Yes, but we can get the same results without having a bunch of needless extra building clutter by simply keeping the same bonus commerce values (and adding a few more for the Hypermarket, such as movies, alcohol, etc.) and boosting them so that it's not necessary to have said clutter of buildings. For instance, the Grocer gives +1 commerce to various bonus resources. The Supermarket, then, should give +2 to the same ones as well as the additional meats that have been added to the lineup (not just for health anymore!), and the Hypermarket should give +3. And keep in mind that the Hypermarket should keep the health bonuses provided by the Supermarket, since it would obviously still sell those products.

Effective. Efficient. Solved.

I see what you did there.

Having the Grocer -> Supermarket -> Hypermarket path being the same as the Harbor ->...International Port path. Having each upgrade keep the bonuses of the building before it is another good solution. The only issue with that is the same issue that came up with the Harbor upgrade path, it makes some civ's UBs comparatively weak since their UB bonus would be upgraded out. Personally, that is a minor issue which does not bother me, but it has been brought up before with no good solutions found.
 
How do you cut down on the frequency of radioactive dust/fallout occurring? Because it's getting extremely excessive now, even though nuclear weapons haven't been used in decades. Every turn, between 5 and 10 regions around the entire world become affected by fallout.
 
I see what you did there.

Having the Grocer -> Supermarket -> Hypermarket path being the same as the Harbor ->...International Port path. Having each upgrade keep the bonuses of the building before it is another good solution. The only issue with that is the same issue that came up with the Harbor upgrade path, it makes some civ's UBs comparatively weak since their UB bonus would be upgraded out. Personally, that is a minor issue which does not bother me, but it has been brought up before with no good solutions found.

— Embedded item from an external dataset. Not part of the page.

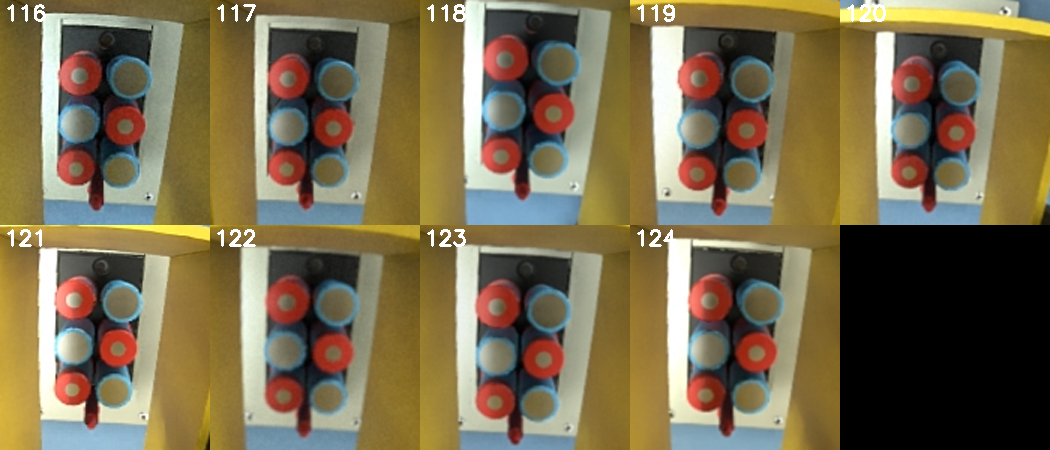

It's really too minor to worry about, since so many civs have had their UUs steamrolled by new units in RoM:AND. The Heavy Tank/IS2 totally kills the Panzer, and it comes literally a few turns after. There are more, but that one is particularly glaring.
 
Thanks for that. Now, how do I disenable Mastery?

At game set up screen for a New game. Can't be done once you've started already.

Quote:
Originally Posted by generalstaff View Post
That was something that I didn't get either, and which pained me when adding UBs which replace Grocer and Supermarket. It is the second most thing which bothered me (the most being the fact that Early Buildings and Civics Buildings aren't easy for me the mod to my liking, but that has to do with the modder side of me).

It shouldn't be Hypermarket replaces Supermarket replaces Grocer.
It should be Hypermarket requires Supermarket requires Grocer; no replacement.

If the problem is balance, then raise the beaker costs of techs 10-20%, as well as unit upgrade costs. Since the Grocer adds extra gold and commerce, that should be the the best fix for it. The extra health from the Supermarket shouldn't matter much by the time the Hypermarket is available due to the nature of the Future era.

Yes, but we can get the same results without having a bunch of needless extra building clutter by simply keeping the same bonus commerce values (and adding a few more for the Hypermarket, such as movies, alcohol, etc.) and boosting them so that it's not necessary to have said clutter of buildings. For instance, the Grocer gives +1 commerce to various bonus resources. The Supermarket, then, should give +2 to the same ones as well as the additional meats that have been added to the lineup (not just for health anymore!), and the Hypermarket should give +3. And keep in mind that the Hypermarket should keep the health bonuses provided by the Supermarket, since it would obviously still sell those products.

Effective. Efficient. Solved.

And here you have the exact example of why I didn't like killtech's method for upgrades. This is his handy work in full bloom. He preferred % over +/-. He convinced Afforess to use it and now others are seeing it (the problem) too. But both killtech and afforess have moved on. And I got blamed as a troublemaker for my protests. Which is why I stopped testing AND.